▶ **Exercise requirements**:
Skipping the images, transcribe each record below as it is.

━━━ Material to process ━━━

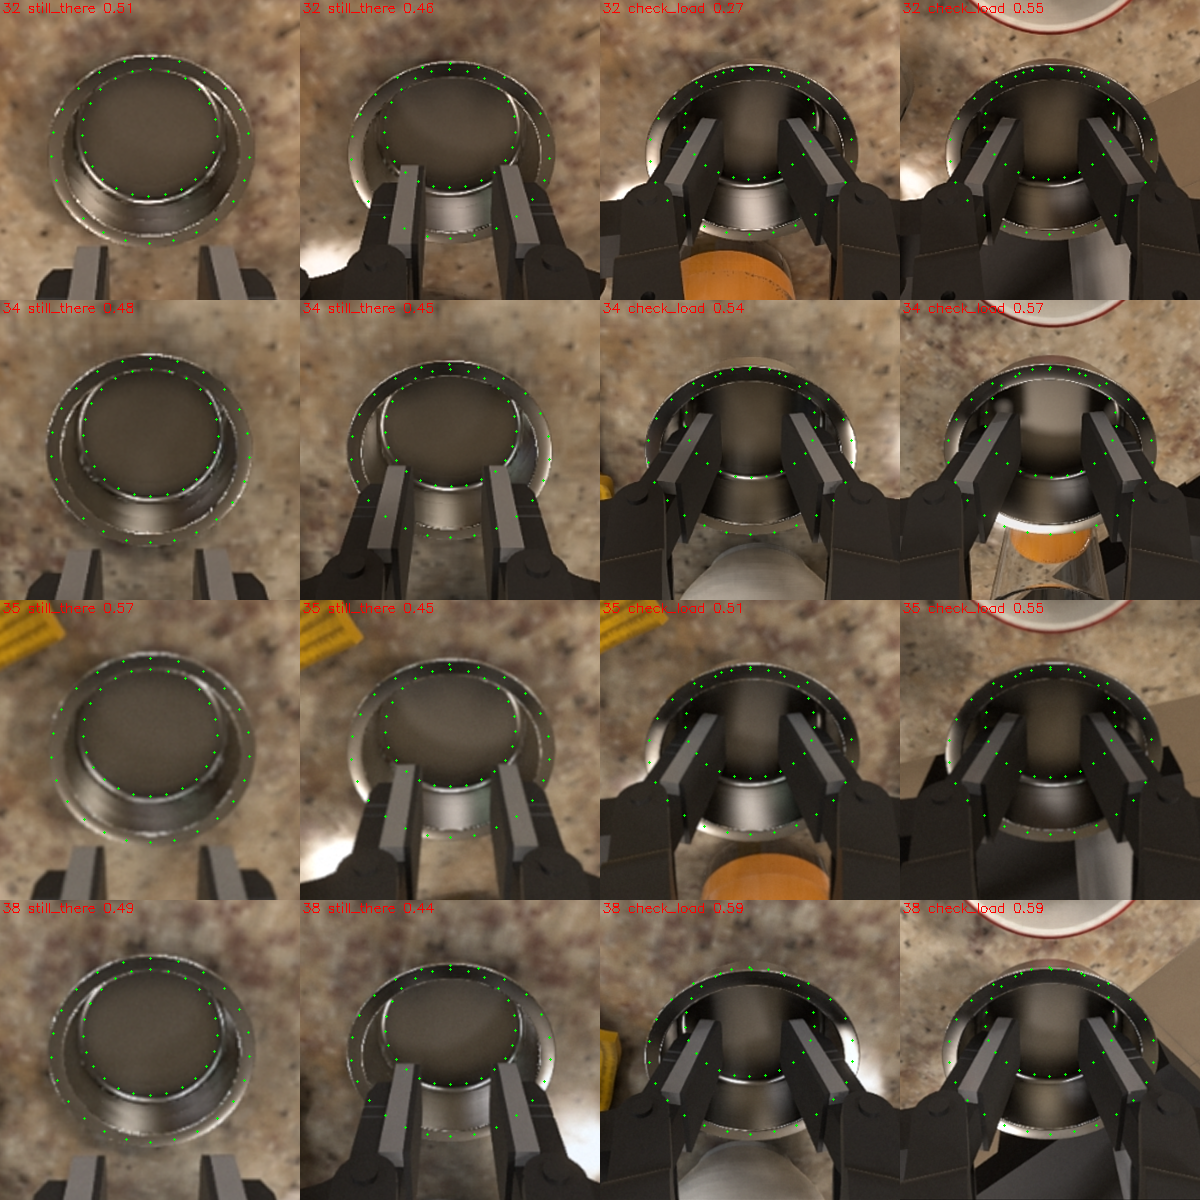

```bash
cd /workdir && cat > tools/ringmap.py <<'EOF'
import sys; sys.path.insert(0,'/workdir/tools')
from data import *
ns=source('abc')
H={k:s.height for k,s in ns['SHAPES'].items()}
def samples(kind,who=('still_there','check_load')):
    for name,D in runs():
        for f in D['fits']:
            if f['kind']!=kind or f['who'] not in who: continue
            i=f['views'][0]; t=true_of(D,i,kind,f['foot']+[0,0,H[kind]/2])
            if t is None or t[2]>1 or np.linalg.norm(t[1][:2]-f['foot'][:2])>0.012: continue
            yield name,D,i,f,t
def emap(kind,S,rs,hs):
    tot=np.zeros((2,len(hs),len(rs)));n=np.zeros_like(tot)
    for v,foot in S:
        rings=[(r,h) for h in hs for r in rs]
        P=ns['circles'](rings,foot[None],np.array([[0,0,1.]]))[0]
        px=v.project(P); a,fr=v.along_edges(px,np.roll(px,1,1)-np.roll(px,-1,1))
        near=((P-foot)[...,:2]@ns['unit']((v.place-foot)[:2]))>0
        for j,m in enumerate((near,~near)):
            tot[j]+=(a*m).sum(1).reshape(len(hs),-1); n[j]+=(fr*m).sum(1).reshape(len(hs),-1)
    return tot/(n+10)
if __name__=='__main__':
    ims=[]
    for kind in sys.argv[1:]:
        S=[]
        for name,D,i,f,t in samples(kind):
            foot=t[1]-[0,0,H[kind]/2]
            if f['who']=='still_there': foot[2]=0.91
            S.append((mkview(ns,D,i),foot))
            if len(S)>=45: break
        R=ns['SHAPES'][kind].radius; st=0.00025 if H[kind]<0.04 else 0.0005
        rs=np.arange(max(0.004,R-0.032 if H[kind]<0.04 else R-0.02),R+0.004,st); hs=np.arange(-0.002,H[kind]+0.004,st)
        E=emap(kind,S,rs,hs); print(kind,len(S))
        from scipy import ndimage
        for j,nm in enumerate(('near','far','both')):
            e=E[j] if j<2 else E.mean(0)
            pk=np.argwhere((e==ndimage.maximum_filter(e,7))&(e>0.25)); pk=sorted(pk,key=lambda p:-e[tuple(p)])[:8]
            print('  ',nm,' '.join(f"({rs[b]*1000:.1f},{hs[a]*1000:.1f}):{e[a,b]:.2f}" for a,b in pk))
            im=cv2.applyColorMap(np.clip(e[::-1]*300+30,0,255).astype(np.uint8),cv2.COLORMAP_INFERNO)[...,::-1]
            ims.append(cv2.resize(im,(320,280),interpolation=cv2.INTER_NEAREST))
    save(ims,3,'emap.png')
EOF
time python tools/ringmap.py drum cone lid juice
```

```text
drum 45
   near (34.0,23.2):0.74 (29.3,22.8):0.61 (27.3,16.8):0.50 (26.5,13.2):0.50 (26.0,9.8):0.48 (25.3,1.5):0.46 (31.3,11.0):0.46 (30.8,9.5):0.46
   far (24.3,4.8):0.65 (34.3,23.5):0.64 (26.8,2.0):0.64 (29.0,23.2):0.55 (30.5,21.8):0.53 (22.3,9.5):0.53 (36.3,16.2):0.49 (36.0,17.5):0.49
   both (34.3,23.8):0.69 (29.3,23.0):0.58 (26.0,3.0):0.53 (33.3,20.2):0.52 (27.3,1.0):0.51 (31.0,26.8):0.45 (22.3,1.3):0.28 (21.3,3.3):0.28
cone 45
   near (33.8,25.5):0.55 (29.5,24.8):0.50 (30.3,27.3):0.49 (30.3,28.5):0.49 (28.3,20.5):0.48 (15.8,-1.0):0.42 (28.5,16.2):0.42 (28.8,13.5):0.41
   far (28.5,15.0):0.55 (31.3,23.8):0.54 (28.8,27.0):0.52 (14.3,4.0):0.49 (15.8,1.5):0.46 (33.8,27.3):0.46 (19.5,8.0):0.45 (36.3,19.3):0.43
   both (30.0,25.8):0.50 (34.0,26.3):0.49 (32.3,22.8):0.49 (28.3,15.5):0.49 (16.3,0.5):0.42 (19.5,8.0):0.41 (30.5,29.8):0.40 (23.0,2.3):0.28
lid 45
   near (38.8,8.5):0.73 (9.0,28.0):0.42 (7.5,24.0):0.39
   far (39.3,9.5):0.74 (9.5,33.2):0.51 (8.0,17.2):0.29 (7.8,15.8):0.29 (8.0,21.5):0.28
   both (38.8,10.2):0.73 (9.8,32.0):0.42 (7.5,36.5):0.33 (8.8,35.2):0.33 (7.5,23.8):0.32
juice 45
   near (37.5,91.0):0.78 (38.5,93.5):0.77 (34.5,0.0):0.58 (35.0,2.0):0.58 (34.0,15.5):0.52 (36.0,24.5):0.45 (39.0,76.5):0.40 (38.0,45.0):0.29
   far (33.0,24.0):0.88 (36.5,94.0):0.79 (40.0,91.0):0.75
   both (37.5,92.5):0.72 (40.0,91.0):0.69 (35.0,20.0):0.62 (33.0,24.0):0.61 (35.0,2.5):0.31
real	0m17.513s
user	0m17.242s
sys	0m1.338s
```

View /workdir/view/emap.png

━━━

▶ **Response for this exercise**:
```bash
cd /workdir && cat > tools/ringmap.py <<'EOF'
import sys; sys.path.insert(0,'/workdir/tools')
from data import *
ns=source('abc')
H={k:s.height for k,s in ns['SHAPES'].items()}
def samples(kind,who=('still_there','check_load')):
    for name,D in runs():
        for f in D['fits']:
            if f['kind']!=kind or f['who'] not in who: continue
            i=f['views'][0]; t=true_of(D,i,kind,f['foot']+[0,0,H[kind]/2])
            if t is None or t[2]>1 or np.linalg.norm(t[1][:2]-f['foot'][:2])>0.012: continue
            yield name,D,i,f,t
def emap(kind,S,rs,hs):
    tot=np.zeros((2,len(hs),len(rs)));n=np.zeros_like(tot)
    for v,foot in S:
        rings=[(r,h) for h in hs for r in rs]
        P=ns['circles'](rings,foot[None],np.array([[0,0,1.]]))[0]
        px=v.project(P); a,fr=v.along_edges(px,np.roll(px,1,1)-np.roll(px,-1,1))
        near=((P-foot)[...,:2]@ns['unit']((v.place-foot)[:2]))>0
        for j,m in enumerate((near,~near)):
            tot[j]+=(a*m).sum(1).reshape(len(hs),-1); n[j]+=(fr*m).sum(1).reshape(len(hs),-1)
    return tot/(n+10)
if __name__=='__main__':
    ims=[]
    for kind in sys.argv[1:]:
        S=[]
        for name,D,i,f,t in samples(kind):
            foot=t[1]-[0,0,H[kind]/2]
            if f['who']=='still_there': foot[2]=0.91
            S.append((mkview(ns,D,i),foot))
            if len(S)>=45: break
        R=ns['SHAPES'][kind].radius; st=0.00025 if H[kind]<0.04 else 0.0005
        rs=np.arange(max(0.004,R-0.032 if H[kind]<0.04 else R-0.02),R+0.004,st); hs=np.arange(-0.002,H[kind]+0.004,st)
        E=emap(kind,S,rs,hs); print(kind,len(S))
        from scipy import ndimage
        for j,nm in enumerate(('near','far','both')):
            e=E[j] if j<2 else E.mean(0)
            pk=np.argwhere((e==ndimage.maximum_filter(e,7))&(e>0.25)); pk=sorted(pk,key=lambda p:-e[tuple(p)])[:8]
            print('  ',nm,' '.join(f"({rs[b]*1000:.1f},{hs[a]*1000:.1f}):{e[a,b]:.2f}" for a,b in pk))
            im=cv2.applyColorMap(np.clip(e[::-1]*300+30,0,255).astype(np.uint8),cv2.COLORMAP_INFERNO)[...,::-1]
            ims.append(cv2.resize(im,(320,280),interpolation=cv2.INTER_NEAREST))
    save(ims,3,'emap.png')
EOF
time python tools/ringmap.py drum cone lid juice
```

```text
drum 45
   near (34.0,23.2):0.74 (29.3,22.8):0.61 (27.3,16.8):0.50 (26.5,13.2):0.50 (26.0,9.8):0.48 (25.3,1.5):0.46 (31.3,11.0):0.46 (30.8,9.5):0.46
   far (24.3,4.8):0.65 (34.3,23.5):0.64 (26.8,2.0):0.64 (29.0,23.2):0.55 (30.5,21.8):0.53 (22.3,9.5):0.53 (36.3,16.2):0.49 (36.0,17.5):0.49
   both (34.3,23.8):0.69 (29.3,23.0):0.58 (26.0,3.0):0.53 (33.3,20.2):0.52 (27.3,1.0):0.51 (31.0,26.8):0.45 (22.3,1.3):0.28 (21.3,3.3):0.28
cone 45
   near (33.8,25.5):0.55 (29.5,24.8):0.50 (30.3,27.3):0.49 (30.3,28.5):0.49 (28.3,20.5):0.48 (15.8,-1.0):0.42 (28.5,16.2):0.42 (28.8,13.5):0.41
   far (28.5,15.0):0.55 (31.3,23.8):0.54 (28.8,27.0):0.52 (14.3,4.0):0.49 (15.8,1.5):0.46 (33.8,27.3):0.46 (19.5,8.0):0.45 (36.3,19.3):0.43
   both (30.0,25.8):0.50 (34.0,26.3):0.49 (32.3,22.8):0.49 (28.3,15.5):0.49 (16.3,0.5):0.42 (19.5,8.0):0.41 (30.5,29.8):0.40 (23.0,2.3):0.28
lid 45
   near (38.8,8.5):0.73 (9.0,28.0):0.42 (7.5,24.0):0.39
   far (39.3,9.5):0.74 (9.5,33.2):0.51 (8.0,17.2):0.29 (7.8,15.8):0.29 (8.0,21.5):0.28
   both (38.8,10.2):0.73 (9.8,32.0):0.42 (7.5,36.5):0.33 (8.8,35.2):0.33 (7.5,23.8):0.32
juice 45
   near (37.5,91.0):0.78 (38.5,93.5):0.77 (34.5,0.0):0.58 (35.0,2.0):0.58 (34.0,15.5):0.52 (36.0,24.5):0.45 (39.0,76.5):0.40 (38.0,45.0):0.29
   far (33.0,24.0):0.88 (36.5,94.0):0.79 (40.0,91.0):0.75
   both (37.5,92.5):0.72 (40.0,91.0):0.69 (35.0,20.0):0.62 (33.0,24.0):0.61 (35.0,2.5):0.31
real	0m17.513s
user	0m17.242s
sys	0m1.338s
```

View /workdir/view/emap.png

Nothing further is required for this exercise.